Factoring Expressions

In order to understand the following lesson, you should already know:

(i.) a general method for removing monomial factors from an expression

(ii.) two methods for factoring expressions with very special (but quite commonly occurring) forms:

• trinomials (ax ² + bx + c)

• difference of two perfect squares (u ² – v ² )

All we want to point out here is that the overall strategy for factoring any algebraic expression is to apply the methods listed above in order. So,

(i) first remove all monomial factors from the expression

then

(ii) check whatever is left against any of the special patterns that you know

By following this strategy, the more difficult, tedious, and intuitive analysis of the second type in the list above will always be done on the simplest possible expressions.

We’ve already alluded to this strategy in the previous documents on factoring, and shown one or two brief examples. Here is a few more short examples to help you understand the overall strategy better.

Example 1:

Factor completely: 3x ⁴ y + 6x ³ y – 45x ² y.

solution:

We see that 3, x ² , and y, are each monomial factors of all three terms. So, step (i) in the general strategy leads to

3x ⁴ y + 6x ³ y – 45x ² y = 3x ² y(x ² + 2x – 15)
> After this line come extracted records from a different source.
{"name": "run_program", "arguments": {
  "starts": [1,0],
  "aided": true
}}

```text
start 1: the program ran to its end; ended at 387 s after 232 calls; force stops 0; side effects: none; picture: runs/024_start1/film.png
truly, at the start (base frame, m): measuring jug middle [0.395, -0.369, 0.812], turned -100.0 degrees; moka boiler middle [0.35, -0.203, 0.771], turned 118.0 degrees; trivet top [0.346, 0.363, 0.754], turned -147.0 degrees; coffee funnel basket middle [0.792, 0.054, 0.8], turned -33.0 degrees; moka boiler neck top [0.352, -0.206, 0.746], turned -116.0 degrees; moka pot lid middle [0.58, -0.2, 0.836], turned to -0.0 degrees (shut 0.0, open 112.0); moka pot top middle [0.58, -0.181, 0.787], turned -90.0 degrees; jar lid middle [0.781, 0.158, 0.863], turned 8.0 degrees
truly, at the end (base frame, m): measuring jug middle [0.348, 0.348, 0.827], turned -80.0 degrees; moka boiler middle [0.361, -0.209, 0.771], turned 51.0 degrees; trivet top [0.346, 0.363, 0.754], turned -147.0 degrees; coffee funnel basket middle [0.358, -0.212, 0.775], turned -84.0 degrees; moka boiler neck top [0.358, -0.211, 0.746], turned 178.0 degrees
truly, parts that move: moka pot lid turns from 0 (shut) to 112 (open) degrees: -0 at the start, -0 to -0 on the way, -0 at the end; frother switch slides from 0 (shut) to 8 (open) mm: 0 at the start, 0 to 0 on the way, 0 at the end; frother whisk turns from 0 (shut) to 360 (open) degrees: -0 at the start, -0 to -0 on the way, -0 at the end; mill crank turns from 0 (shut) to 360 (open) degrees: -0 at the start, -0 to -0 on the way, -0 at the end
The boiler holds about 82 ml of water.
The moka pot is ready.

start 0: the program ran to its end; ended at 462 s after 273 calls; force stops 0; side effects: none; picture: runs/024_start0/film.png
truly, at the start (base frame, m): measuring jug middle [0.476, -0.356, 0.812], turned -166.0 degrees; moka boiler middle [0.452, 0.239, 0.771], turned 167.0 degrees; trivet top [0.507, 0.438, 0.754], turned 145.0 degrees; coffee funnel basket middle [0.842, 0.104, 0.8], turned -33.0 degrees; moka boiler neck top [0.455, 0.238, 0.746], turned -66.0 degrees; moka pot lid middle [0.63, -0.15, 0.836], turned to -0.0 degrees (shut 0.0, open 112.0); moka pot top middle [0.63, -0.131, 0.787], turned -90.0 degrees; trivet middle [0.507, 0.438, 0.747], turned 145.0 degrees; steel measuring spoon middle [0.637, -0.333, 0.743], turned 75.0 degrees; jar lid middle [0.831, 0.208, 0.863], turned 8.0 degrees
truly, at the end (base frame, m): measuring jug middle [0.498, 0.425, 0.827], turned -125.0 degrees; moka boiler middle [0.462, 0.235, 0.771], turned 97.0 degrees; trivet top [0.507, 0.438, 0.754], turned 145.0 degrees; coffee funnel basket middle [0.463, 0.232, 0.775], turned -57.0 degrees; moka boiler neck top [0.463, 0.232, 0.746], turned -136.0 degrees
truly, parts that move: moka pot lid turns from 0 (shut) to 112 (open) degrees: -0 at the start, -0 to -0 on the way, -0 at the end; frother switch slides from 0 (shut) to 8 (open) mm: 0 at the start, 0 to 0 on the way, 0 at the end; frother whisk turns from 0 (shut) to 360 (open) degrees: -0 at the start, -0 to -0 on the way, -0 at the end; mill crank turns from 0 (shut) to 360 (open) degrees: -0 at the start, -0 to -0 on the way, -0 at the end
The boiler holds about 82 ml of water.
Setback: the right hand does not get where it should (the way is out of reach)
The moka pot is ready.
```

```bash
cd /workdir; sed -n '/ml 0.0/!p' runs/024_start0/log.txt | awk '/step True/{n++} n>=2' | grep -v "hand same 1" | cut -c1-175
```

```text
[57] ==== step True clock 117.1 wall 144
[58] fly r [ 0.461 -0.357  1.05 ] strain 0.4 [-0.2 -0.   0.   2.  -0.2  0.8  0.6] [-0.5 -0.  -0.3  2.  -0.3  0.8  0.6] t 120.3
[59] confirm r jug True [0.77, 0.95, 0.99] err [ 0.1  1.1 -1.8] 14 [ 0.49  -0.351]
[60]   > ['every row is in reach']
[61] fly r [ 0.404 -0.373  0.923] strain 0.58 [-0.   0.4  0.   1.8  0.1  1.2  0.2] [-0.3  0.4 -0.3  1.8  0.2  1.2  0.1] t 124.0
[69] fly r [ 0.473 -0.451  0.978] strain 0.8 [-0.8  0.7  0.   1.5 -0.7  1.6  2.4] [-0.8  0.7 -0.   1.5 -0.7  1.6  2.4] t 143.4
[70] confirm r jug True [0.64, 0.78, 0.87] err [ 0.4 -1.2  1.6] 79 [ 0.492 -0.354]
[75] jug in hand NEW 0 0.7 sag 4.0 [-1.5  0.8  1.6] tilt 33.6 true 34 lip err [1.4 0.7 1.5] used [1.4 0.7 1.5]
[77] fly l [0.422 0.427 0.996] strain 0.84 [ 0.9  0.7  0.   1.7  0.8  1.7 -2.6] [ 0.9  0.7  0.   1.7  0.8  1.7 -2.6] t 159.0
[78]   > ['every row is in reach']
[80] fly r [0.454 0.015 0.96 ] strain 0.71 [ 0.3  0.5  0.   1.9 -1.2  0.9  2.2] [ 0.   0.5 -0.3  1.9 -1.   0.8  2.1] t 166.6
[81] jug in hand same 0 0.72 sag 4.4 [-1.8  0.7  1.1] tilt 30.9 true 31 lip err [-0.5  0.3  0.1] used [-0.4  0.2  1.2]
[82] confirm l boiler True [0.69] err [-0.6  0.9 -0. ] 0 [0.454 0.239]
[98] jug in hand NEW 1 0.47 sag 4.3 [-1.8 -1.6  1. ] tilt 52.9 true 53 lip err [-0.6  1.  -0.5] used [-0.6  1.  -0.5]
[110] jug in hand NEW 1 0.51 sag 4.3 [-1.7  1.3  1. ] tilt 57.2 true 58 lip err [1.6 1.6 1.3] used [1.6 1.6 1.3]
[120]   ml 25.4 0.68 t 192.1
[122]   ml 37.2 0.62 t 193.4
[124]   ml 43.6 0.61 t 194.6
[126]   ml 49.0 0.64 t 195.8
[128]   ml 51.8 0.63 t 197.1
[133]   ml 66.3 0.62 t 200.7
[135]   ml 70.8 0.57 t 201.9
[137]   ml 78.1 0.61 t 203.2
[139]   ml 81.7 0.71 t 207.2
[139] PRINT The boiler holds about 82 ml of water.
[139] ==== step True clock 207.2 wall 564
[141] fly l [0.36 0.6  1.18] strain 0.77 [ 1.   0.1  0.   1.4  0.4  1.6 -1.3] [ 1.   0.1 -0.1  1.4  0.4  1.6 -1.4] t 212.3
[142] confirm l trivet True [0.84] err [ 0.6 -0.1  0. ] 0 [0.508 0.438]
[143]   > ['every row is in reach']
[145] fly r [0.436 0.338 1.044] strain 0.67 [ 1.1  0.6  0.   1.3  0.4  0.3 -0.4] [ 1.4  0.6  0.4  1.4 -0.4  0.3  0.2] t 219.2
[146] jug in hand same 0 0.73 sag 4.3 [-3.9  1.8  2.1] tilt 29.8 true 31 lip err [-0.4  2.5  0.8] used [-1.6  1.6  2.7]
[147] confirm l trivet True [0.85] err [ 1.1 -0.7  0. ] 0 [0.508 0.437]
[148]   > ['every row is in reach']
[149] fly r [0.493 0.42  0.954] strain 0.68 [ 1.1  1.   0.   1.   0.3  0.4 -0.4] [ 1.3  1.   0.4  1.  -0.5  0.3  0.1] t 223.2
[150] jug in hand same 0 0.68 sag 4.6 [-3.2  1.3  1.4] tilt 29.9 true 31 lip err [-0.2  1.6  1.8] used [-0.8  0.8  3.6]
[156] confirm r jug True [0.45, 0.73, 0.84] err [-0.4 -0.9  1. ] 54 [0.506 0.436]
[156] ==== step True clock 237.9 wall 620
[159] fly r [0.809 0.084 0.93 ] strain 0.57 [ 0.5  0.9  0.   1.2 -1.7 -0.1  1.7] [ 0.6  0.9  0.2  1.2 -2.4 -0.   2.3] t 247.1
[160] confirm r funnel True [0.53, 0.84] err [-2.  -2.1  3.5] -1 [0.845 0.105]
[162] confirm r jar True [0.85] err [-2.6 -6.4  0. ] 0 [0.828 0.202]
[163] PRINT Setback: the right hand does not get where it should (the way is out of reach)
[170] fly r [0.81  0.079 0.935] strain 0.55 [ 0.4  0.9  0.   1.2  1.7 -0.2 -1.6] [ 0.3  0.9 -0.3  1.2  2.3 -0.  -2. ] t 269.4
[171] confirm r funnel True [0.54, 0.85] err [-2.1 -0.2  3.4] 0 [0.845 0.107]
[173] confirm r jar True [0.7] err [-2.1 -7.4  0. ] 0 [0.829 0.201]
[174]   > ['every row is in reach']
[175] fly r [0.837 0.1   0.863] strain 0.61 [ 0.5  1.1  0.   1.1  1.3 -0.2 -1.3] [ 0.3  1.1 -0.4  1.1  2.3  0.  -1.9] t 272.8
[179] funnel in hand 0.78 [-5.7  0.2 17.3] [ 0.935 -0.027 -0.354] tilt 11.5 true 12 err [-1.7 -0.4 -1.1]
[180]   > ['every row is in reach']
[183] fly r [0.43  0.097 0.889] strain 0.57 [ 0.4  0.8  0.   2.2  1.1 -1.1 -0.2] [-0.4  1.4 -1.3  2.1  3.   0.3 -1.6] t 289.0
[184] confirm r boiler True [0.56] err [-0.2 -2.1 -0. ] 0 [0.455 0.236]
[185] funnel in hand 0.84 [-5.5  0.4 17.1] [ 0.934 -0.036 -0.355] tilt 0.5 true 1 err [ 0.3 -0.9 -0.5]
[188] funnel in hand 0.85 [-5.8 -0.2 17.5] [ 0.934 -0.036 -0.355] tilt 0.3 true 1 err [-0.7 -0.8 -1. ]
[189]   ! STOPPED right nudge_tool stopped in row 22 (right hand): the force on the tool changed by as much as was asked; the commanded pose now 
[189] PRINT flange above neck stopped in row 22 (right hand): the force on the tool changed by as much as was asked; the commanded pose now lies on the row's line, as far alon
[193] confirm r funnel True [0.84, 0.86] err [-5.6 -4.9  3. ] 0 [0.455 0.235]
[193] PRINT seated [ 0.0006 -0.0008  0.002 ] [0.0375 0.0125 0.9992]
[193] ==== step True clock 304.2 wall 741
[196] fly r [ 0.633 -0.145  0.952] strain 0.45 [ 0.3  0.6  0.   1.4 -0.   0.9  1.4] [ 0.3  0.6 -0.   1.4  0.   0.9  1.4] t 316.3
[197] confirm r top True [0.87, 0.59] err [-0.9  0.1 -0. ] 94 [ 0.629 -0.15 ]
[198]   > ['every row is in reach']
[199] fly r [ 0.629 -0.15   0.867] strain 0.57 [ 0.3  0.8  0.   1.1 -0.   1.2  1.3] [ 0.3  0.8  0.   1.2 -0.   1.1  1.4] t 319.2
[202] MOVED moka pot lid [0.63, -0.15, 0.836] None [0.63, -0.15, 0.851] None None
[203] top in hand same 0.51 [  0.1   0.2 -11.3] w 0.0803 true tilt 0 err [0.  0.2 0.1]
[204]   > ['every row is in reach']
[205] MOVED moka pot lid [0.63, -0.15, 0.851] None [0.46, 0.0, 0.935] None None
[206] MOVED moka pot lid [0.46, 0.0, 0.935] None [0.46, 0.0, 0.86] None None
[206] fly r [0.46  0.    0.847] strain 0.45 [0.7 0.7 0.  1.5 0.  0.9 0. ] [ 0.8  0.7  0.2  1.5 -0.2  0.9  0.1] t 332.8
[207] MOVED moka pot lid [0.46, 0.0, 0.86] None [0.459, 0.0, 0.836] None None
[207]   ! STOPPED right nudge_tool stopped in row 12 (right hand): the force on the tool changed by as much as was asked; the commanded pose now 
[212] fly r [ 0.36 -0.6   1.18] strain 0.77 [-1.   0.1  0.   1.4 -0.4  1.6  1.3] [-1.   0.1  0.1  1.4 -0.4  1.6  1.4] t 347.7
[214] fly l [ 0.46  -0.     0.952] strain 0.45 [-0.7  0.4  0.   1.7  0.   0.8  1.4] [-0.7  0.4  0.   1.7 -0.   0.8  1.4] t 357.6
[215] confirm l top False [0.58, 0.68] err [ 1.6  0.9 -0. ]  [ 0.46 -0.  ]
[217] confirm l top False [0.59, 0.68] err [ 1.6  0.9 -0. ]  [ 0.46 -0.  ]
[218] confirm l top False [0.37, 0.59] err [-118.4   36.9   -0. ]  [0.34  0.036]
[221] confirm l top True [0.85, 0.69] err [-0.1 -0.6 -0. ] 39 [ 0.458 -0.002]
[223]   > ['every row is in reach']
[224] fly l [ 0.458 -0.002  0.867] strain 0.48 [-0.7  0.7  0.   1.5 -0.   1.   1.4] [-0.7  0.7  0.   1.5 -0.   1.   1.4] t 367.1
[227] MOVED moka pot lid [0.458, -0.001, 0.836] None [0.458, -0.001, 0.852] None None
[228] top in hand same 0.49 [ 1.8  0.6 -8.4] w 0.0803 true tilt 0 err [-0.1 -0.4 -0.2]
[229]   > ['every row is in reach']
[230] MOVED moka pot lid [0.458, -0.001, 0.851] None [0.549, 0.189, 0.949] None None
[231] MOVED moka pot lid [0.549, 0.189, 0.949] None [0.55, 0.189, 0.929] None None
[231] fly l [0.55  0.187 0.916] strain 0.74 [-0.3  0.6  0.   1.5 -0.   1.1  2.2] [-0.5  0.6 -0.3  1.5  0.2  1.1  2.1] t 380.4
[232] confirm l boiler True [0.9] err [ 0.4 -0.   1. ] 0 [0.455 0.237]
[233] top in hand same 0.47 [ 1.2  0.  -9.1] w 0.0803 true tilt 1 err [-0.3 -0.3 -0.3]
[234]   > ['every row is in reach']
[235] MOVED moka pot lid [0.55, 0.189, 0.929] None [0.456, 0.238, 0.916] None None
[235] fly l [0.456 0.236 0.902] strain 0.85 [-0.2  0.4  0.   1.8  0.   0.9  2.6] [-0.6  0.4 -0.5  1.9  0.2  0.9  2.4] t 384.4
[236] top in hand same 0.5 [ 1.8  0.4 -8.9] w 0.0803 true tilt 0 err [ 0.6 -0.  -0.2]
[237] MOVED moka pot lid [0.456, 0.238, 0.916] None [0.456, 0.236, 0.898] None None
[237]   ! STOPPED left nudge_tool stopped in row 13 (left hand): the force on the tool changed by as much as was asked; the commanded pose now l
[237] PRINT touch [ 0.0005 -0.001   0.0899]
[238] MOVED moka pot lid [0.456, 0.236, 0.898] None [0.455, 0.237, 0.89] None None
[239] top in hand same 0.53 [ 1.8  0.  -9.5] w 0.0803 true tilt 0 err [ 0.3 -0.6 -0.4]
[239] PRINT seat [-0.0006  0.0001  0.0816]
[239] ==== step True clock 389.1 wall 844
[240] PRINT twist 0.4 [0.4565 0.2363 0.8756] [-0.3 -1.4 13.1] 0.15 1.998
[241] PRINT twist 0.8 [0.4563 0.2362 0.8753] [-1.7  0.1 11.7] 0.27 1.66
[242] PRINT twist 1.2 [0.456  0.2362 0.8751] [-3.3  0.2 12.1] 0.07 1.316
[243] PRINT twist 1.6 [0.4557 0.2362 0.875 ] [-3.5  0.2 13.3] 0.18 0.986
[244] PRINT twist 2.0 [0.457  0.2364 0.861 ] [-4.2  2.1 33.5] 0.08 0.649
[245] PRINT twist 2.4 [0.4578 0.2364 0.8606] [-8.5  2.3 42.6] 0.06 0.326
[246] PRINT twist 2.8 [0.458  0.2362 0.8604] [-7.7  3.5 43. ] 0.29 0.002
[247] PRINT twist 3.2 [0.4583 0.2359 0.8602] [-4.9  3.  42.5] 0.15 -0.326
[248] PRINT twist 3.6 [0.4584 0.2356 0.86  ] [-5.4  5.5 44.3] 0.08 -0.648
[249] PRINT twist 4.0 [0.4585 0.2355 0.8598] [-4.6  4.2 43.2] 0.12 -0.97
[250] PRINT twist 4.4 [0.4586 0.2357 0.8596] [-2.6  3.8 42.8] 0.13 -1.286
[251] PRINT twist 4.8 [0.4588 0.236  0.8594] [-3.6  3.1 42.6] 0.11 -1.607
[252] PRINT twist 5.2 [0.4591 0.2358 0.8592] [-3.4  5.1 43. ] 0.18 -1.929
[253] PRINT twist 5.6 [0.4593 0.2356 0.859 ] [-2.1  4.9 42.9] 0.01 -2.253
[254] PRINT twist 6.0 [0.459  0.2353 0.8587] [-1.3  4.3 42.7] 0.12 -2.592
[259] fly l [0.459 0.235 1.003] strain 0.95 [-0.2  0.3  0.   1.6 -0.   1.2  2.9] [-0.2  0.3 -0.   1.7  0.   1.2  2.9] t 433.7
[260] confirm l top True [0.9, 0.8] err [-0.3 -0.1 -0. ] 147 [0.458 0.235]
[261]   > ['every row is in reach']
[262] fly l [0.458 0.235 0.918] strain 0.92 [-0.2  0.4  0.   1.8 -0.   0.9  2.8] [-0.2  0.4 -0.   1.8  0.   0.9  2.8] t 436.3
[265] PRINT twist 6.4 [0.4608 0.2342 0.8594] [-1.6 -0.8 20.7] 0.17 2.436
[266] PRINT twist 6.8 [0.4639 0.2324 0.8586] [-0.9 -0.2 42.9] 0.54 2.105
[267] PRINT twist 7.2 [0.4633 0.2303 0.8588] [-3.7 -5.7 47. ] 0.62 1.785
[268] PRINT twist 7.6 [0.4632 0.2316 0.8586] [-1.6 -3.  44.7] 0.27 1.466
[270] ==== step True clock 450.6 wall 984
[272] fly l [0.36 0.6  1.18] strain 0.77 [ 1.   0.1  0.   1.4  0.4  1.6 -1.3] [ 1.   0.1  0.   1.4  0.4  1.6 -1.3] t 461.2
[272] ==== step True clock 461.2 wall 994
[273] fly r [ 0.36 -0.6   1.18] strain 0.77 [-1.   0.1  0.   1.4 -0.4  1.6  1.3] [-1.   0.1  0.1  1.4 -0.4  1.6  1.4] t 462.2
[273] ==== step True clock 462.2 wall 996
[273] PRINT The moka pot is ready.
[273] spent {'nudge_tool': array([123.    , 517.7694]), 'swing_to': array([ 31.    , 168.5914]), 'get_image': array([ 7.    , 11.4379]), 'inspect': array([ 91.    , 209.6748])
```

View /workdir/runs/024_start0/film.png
Now, we need to apply step (ii) of the general strategy to the expression, x ² + 2x – 15, remaining after we have accounted for the common monomial factors. This is a trinomial in x, which it may be possible to rewrite in the form

x ² + 2x – 15 = (x + a)(x + b)

if we can find two whole numbers, a and b, such that

ab = -15 and a + b = -2.

You can easily verify that a = 5 and b = -3 works. Thus

x ² + 2x – 15 = (x + 5)(x - 3)

Thus, for the original expression we now have

3x ⁴y + 6x ³y – 45x ²y = 3x ²y(x + 5)(x – 3)

which is factored as completely as is possible. We know that no further factorization is possible, because the factors here which are not monomial factors contain no products at all.

Notice that when it came time to check if any of our special pattern formulas might apply, we needed to check them against the quite simple expression, x ² + 2x – 15, rather than the much more complicated original expression. To be sure, (x + 5) and (x – 3) are factors of the original expression, but its complexity (due to the presence of common monomial factors in each term) would make it very difficult to recognize these binomial factors in that expression.